Tan distraído es Conrad, según su viuda, que es capaz de dejar el abrigo en manos de un almirante al que confunde con el encargado de un guardarropa. Tan ceremonioso es Conrad que, al sufrir un accidente bajando una cuesta con su viejo automóvil Ford, tan pronto como el coche da una vuelta por los aires, embiste contra un poste y da tres giros completos, él se baja como si nada, cruza la calle y saluda con una de sus exageradas reverencias a las primeras dos mujeres que ve. Tan inmerso en su trabajo vive Conrad que, al cabo de tres semanas encerrado en su despacho (al que apoda “la cámara de tortura”), le escribe una carta a Jessie como si estuviera de viaje a cientos de kilómetros: “Querida mía, estoy deseando volver a verte. Espero que pases una buena noche. Qué gran consuelo es tener, en estos tiempos tan difíciles, a nuestros dos hijos en casa […]. Buenas noches, queridísima mía, y espero que me dediques un momento de ternura antes de dormirte”.
“Lo más grave para la seguridad familiar era, con todo, la inveterada manía de Conrad de tener siempre un cigarrillo en los dedos, por lo general durante pocos segundos, para dejarlo abandonado luego en cualquier sitio”, llegó a escribir al respecto Javier Marías en sus Vidas escritas (1992). “Su mujer, Jessie, se resignaba a que los libros, las sábanas, los manteles y los muebles estuvieran llenos de quemaduras, pero vivió durante años en estado de alerta para evitar que fuera su marido quien se quemara en exceso, ya que Conrad, incluso después de acceder a sus ruegos y adquirir la costumbre de echar sus colillas en una gran jarra de agua dispuesta al efecto, tenía constantes contratiempos con el fuego”.

EL COPARTÍCIPE NO SECRETO
Novelista, crítico literario, editor, autor de la tetralogía El final del desfile y de la novela El buen soldado (cuyas primeras palabras suelen citarse como modelo de inicio: “Esta es la historia más triste que jamás he oído”), Ford Madox Ford era, al igual que Jessie, unos quince años menor que Conrad.

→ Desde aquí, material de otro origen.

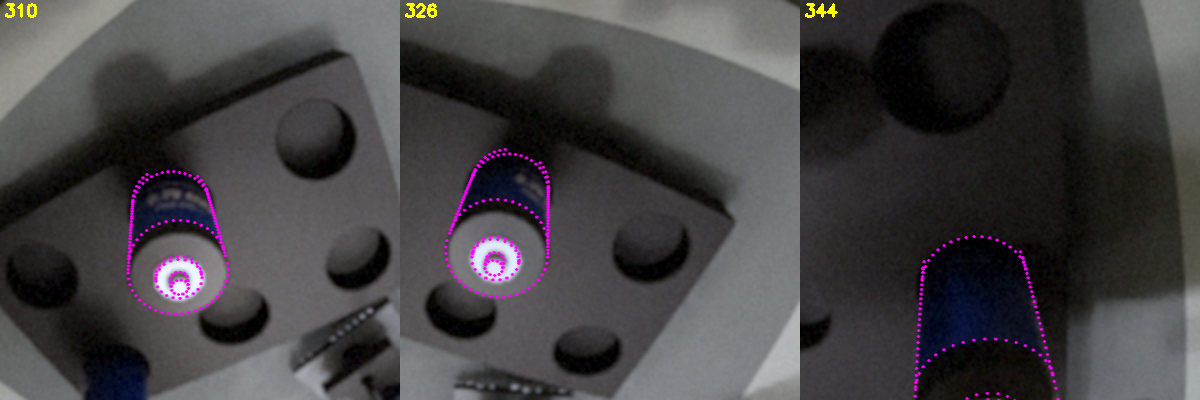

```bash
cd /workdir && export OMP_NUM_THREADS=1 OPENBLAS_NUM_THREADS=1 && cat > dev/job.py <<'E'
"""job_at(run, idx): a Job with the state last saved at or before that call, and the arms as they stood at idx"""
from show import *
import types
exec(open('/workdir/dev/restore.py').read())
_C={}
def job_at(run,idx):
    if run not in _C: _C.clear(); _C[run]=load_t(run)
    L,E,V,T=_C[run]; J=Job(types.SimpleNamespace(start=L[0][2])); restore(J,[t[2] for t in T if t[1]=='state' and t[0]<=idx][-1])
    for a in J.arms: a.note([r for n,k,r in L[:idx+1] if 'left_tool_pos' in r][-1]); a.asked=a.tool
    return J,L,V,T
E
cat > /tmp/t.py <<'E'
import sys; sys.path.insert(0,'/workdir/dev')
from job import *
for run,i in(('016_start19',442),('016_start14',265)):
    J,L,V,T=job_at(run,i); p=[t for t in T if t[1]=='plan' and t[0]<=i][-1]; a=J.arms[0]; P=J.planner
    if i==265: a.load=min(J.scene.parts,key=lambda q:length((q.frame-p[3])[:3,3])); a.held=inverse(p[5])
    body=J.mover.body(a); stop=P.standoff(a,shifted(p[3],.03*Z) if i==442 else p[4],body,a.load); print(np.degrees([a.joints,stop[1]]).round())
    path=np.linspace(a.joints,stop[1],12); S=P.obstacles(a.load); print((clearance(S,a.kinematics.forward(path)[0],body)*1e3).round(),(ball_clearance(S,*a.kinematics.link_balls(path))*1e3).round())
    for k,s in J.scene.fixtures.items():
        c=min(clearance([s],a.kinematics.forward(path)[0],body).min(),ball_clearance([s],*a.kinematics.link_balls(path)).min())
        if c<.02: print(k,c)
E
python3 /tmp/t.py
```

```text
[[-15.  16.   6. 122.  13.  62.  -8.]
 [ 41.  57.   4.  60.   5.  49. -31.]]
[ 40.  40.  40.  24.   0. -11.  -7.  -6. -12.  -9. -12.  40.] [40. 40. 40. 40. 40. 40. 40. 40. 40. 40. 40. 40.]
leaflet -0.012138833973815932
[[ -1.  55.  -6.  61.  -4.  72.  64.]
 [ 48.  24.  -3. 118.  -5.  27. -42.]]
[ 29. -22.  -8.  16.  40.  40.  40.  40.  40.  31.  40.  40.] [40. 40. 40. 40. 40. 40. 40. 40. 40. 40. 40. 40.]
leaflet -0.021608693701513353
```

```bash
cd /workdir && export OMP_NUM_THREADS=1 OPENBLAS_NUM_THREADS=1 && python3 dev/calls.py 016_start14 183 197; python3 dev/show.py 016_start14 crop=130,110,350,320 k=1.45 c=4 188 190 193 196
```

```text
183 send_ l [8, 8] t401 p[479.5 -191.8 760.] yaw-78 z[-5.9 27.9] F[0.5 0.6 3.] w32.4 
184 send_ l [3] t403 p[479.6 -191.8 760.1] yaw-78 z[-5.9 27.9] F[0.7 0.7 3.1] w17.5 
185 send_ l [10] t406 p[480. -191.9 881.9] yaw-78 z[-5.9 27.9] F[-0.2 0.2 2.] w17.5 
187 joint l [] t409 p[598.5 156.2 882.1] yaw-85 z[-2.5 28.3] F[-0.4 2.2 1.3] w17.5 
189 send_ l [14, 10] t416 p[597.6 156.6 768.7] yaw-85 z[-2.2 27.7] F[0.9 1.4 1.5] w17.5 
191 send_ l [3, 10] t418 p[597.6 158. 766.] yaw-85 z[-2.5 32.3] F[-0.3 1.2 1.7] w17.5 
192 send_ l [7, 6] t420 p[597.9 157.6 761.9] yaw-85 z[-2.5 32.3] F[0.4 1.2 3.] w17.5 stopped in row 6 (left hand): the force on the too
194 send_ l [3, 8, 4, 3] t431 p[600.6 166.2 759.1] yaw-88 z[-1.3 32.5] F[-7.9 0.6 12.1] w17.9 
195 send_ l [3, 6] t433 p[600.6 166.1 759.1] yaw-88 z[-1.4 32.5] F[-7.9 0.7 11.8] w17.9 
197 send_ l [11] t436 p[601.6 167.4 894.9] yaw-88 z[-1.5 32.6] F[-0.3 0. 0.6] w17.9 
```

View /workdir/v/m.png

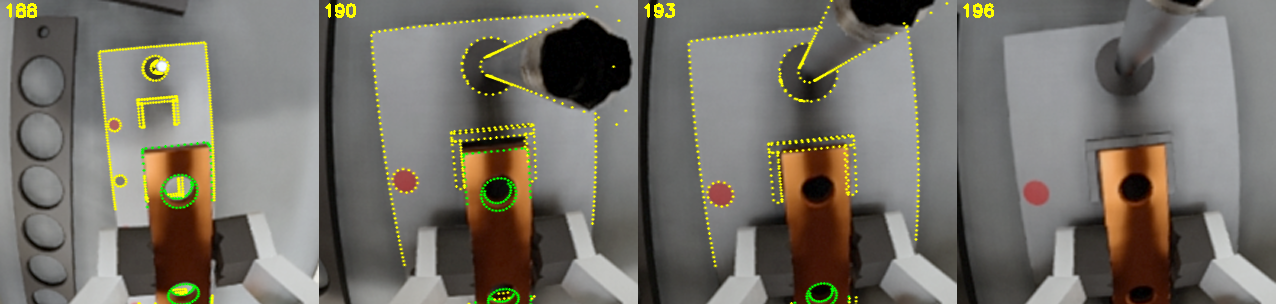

La colaboración autoral entre los dos comenzó alrededor de 1898, cuando Conrad tenía 41 años de edad. El polaco acababa de editar Tales of Unrest y empezaba a delinear lo que sería Lord Jim . A pesar de su juventud, Ford era más popular por entonces; ya contaba con dos libros infantiles ( The Brown Owl y The Feather ), una primera novela, un volumen de poemas y una biografía de su abuelo, el pintor Ford Madox Brown.
Apenas fundaron su sociedad artística, Conrad creyó que debían anunciarla de modo oficial. Para ello hizo subir a Ford a un coche y lo condujo a casa de H. G. Wells, quien había alabado La locura de Almayer . El autor de El hombre invisible no se entusiasmó con la noticia; es más, al día siguiente fue en bicicleta hasta la casa de Ford para persuadirlo de que no aceptase trabajar con Conrad. Temía que así se estropeara el “maravilloso estilo oriental” del polaco. “Es tan delicado como un aparato de relojería”, dijo. “Usted lo echará perder metiendo sus dedos en él.” En vano, Ford quiso argüir que aquello era idea y voluntad de Conrad. Desanimado, Wells se alejó pedaleando.
Pese a escenas como ésta y pese a lo que afirma el título, el libro de Ford excede la remembranza y evita la biografía clásica en beneficio de una técnica que el propio autor llama “impresionista” y que consiste, casi siempre, en la asociación de recuerdos. Hay toda una parte, además, en la que Ford explica cómo Conrad y él presentaban a sus personajes o cómo hacían que los diálogos sonasen verosímiles; posiblemente sea la parte que hizo decir a Sinclair Lewis que el de Ford era uno de “los mejores libros que he leído sobre la técnica de escribir una novela”. Hay otra parte donde Ford muestra (con ayuda de cursivas) qué frases escribió cada uno en sus obras a cuatro manos. De las casi 75 mil palabras de Los herederos , leemos, menos de dos mil corresponden a Conrad. Pero con ellas daba el toque final y proveía el significado a cada escena, muchas veces gracias a un detalle certero.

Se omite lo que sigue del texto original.